Some of metro Atlanta’s biggest counties mailed hundreds of thousands of property tax assessments this week, and they’re bracing for a wave of appeals despite lowered values and bills for many homeowners.

Under a new state law that took effect Jan. 1, notices this year must go to all property owners even if values stay the same. The law, passed in 2010, aimed to simplify the appeals process for homeowners following complaints that values remained fixed far above market values in the wake of the real estate bust.

Fulton County sent out 332,835 assessment notices on Thursday and Friday, Chief Appraiser Burt Manning said. More than half -- 173,960 -- showed values dropping, and close to half -- 155,994 -- had values staying the same.

Cobb County mailed about 230,000 notices on Friday, 90,000 of them showing reductions, officials said. DeKalb County will send 235,000 notices around the third week of May, Chief Appraiser Calvin Hicks said, and he hasn’t yet tabulated how many will show decreases.

Gwinnett, which mailed out 256,000 residential notices on April 15, may provide a preview of what to expect. About 100,000 of the notices reported decreases, but Chief Appraiser Steve Pruitt said he’s already had 5,000 appeals filed, more than double the number at this time last year.

He expects an avalanche in the two weeks before the end of the 45-day appeal deadline.

“Everything’s different this year,” Pruitt said. “Fulton County, in my opinion, should be prepared for about twice what they’re regularly expecting.”

In Fulton, the state’s largest county and a cradle of taxpayer unrest, the decreases might not be enough for many homeowners. With everyone getting a letter, many taxpayers who might have let appealing slip their minds in years past will be spurred into action, county officials predict.

A notice also gives everyone the right to appeal. In years past, if values stayed the same and no notice was sent, a homeowner lost that option if they didn’t file a return -- an official statement contesting the county’s assigned value -- before April 1.

Still more appeals may be filed for strategic reasons. Through an older law, anyone who appeals and takes their case to the Board of Equalization, or anyone who settles in writing with the Board of Assessors, can get their value locked in until 2014, so long as they don’t make major improvements or contest their value again.

That’s what Sandy Springs homeowner Ashley Jones plans to do. Last year, he was caught off guard after he bought his two-story stucco home with an indoor pool for $325,000 in a 2009 short sale, only to find out the county kept the value at $408,400. Busy with a new job after being out of work for six months, he missed the deadline to file a return.
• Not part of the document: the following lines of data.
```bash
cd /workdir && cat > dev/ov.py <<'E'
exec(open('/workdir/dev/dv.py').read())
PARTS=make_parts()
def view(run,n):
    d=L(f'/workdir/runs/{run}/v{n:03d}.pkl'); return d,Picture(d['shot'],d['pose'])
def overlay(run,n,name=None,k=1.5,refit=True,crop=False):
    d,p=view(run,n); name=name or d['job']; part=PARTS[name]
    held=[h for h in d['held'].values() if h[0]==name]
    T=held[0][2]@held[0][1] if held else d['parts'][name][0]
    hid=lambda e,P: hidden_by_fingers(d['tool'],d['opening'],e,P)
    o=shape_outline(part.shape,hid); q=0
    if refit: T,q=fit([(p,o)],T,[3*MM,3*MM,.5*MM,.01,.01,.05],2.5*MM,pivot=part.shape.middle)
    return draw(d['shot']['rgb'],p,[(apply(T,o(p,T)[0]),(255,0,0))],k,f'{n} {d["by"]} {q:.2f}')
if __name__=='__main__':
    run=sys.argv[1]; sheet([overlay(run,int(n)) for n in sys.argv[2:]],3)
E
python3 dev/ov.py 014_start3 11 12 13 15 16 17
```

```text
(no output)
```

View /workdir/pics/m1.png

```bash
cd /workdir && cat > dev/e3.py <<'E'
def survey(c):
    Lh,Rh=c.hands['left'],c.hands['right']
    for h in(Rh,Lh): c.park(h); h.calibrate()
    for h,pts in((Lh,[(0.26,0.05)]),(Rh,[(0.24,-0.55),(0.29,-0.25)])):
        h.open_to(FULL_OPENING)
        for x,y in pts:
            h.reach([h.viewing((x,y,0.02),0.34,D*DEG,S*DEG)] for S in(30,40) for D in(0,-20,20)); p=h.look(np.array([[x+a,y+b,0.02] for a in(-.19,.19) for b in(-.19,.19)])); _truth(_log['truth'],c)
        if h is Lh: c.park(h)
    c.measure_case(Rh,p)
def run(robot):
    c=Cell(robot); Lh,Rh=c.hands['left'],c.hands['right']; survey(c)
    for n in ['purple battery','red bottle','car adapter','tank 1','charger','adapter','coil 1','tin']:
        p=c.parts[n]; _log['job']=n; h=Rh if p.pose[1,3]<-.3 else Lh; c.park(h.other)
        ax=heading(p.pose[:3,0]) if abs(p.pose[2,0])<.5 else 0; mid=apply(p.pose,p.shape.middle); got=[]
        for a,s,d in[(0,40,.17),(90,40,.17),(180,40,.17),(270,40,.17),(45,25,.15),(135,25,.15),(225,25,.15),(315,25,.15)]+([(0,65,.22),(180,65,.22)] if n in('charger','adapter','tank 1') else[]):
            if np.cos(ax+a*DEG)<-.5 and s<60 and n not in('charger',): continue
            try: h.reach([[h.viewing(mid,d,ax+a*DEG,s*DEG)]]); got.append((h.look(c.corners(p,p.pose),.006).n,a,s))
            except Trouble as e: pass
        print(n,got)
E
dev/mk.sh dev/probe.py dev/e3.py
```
This year he’s ready, having filed a return in January declaring that the house is worth what he paid for it. If granted, the value would lower his $5,150 in county and city tax bills by more than $1,000.

“One of the things I was worried about is, they may give it to me this year, but then come back and raise it next year,” Jones said. “I’ll be appealing no matter what the values are.”

Georgia Property Taxpayers Committee president R.J. Morris recommends the tactic to any property owner looking to freeze their value. The new law requiring annual assessment notices also requires that any house bought in 2010 be assessed at no more than the sale price in 2011. But a county could always raise the value in 2012, Morris said.

“This is the year for homeowners to protect themselves,” Morris said.

The new law, Senate Bill 346, was sponsored by Senate Majority Leader Chip Rogers, R-Woodstock. It followed an Atlanta Journal-Constitution investigation showing that thousands of metro-area properties were overvalued for tax purposes. The newspaper concluded that county appraisers either ignored, or failed to keep pace with, the real estate market collapse. Follow-up investigations published last year found some counties have made improvements, but still lag behind ever-plummeting values.

Manning said he can't predict how many appeals Fulton residents will file this year.

“If we get 10,000 a week, we’ll handle it,” Manning said. “If it’s 1,000 a week, we’ll be smiling.”